I have read this article in today’s LA Times twice, and I find it amazing. George W. Bush has been gone from office for less than six weeks, and already we are seeing the federal government back away from his disturbing unitary executive presidency.
One 2001 opinion concluded that the military could seize suspects in the U.S. like members of an invading foreign army who lacked constitutional rights.
The memos provide a detailed glimpse into the thinking of President Bush’s Justice Department legal advisors at a time of national emergency.
They embraced the view that the president, acting alone, had the authority to override the other branches of government on a broad range of issues.
That the Justice Department now thinks differently about the unprecedented and unconstitutional powers they so earnestly believed he had and needed is nice.
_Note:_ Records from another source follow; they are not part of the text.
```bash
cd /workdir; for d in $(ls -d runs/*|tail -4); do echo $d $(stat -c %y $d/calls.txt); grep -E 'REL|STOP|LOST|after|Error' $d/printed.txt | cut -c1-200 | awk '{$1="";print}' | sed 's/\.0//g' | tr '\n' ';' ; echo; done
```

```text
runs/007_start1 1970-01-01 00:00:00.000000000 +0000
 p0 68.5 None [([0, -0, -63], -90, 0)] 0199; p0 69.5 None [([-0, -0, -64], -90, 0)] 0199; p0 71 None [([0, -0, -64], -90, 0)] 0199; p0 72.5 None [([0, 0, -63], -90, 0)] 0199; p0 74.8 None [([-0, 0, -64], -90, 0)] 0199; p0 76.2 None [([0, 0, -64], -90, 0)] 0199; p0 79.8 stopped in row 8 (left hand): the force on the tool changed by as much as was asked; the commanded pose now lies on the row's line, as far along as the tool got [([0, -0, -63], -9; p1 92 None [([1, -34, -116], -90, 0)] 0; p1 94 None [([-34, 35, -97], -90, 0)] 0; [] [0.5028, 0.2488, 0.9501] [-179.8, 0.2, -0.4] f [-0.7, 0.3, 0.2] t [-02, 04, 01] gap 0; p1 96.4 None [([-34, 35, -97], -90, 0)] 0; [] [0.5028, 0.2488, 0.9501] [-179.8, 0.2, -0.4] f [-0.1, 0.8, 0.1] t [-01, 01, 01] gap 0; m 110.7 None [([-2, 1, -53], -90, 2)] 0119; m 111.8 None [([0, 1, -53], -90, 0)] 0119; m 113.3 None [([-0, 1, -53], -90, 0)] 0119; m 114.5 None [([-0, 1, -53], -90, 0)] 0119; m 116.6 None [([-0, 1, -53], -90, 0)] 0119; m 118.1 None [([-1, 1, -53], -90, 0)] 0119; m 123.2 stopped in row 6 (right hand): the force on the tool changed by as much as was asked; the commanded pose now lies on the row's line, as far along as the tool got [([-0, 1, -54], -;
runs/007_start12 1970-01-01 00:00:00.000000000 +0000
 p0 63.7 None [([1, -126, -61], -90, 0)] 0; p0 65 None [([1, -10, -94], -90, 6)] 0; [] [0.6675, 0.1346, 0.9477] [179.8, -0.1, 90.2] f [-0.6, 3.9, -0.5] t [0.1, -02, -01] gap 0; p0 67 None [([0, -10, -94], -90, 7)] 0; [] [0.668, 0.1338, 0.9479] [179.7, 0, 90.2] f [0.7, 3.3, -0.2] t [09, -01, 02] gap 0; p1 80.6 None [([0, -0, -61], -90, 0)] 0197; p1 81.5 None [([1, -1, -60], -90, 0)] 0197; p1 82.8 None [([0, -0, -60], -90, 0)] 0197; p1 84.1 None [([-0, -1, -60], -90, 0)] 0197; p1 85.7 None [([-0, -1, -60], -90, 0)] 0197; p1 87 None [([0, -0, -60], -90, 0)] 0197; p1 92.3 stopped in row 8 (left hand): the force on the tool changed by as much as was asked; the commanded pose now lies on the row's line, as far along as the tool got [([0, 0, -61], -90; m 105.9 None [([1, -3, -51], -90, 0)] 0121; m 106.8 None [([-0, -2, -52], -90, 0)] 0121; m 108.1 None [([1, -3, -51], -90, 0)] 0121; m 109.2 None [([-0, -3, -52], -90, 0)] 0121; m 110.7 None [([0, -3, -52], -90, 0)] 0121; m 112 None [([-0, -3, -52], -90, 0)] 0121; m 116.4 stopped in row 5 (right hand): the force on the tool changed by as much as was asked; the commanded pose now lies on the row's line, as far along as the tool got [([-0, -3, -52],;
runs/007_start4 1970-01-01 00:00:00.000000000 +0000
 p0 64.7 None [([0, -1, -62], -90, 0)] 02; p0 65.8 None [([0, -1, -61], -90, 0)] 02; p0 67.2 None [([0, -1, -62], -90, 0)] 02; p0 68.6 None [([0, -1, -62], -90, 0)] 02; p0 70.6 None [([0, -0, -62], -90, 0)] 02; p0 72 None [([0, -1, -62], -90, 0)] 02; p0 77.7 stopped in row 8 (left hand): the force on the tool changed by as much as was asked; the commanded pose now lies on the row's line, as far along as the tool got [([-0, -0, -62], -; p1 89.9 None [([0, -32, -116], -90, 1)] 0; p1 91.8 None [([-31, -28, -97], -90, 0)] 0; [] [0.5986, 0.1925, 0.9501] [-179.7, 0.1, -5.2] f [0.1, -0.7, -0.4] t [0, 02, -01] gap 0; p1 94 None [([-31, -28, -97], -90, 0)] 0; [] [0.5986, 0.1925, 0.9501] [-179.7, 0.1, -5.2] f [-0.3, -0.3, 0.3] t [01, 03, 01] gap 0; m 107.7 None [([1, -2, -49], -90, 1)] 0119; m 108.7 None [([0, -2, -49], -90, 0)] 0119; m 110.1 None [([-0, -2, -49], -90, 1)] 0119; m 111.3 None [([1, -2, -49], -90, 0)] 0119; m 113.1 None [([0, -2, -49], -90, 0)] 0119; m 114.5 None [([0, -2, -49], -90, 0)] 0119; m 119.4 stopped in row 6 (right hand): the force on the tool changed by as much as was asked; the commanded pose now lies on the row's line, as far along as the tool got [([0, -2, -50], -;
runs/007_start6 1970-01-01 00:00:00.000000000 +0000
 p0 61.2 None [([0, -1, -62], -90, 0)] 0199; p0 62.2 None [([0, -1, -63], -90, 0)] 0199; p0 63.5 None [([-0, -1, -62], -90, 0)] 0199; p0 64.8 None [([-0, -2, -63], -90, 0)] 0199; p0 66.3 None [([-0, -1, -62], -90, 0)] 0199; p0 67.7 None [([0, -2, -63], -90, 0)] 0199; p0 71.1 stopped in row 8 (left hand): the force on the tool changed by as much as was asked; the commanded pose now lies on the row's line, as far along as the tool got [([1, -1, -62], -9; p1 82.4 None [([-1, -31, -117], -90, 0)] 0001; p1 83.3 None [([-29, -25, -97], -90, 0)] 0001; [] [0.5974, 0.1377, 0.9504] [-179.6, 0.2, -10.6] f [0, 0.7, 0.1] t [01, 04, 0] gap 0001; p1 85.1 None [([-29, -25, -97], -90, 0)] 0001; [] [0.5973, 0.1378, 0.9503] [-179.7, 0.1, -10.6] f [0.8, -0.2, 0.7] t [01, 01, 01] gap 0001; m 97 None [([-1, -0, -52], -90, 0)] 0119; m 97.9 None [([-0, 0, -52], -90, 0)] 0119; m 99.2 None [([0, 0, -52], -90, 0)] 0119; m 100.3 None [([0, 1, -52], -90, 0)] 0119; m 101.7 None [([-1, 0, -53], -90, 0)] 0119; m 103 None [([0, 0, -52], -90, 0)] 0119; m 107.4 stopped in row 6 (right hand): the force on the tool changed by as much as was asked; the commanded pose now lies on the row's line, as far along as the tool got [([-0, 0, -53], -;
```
But it begs two questions:
In a democracy, if the president seizes powers wrongfully, in a manner openly conflicted with the Constitution, has he not violated his oath of office to defend the constitution?
And if his consigliere conspires with him to violate the constitution, with all the resulting and attending abuses of power and violations of rights and privacies, haven’t they both committed treason and conspiracy? Haven’t many of the memo-hacking soliders in his cosa nostra committed felonies as well?
Obviously, the Obama admistration has enough to do, and I’m not suggesting wasting time and effort on a massive trail of trials. But before we move on, somebody ought to stand up and say, not only here’s the proof of what they all did wrong, but also and they’re damn lucky we’re too busy cleaning up their messes to prosecute them.
March 7, 2009 at 8:44 am |
I’m not enamored of the concept of a “truth commission” set up by Congress, as some have suggested. That sounds too fluffy, too superfluous. I favor straightforward investigative congressional inquiry–fact-finding–with the stated and actual aim of learning how we can avoid such takeovers in the future. Perhaps some mechanism for judicial oversight of executive orders before they’re put in effect; perhaps some statutory limit on secret orders and on immunity from prosecution for advice-giving or advice-taking by the executive. In other words, I should like to have the congressional function be a traditional one: to hold investigative hearings to determine what laws to pass to rectify a problem. What’s wrong with that?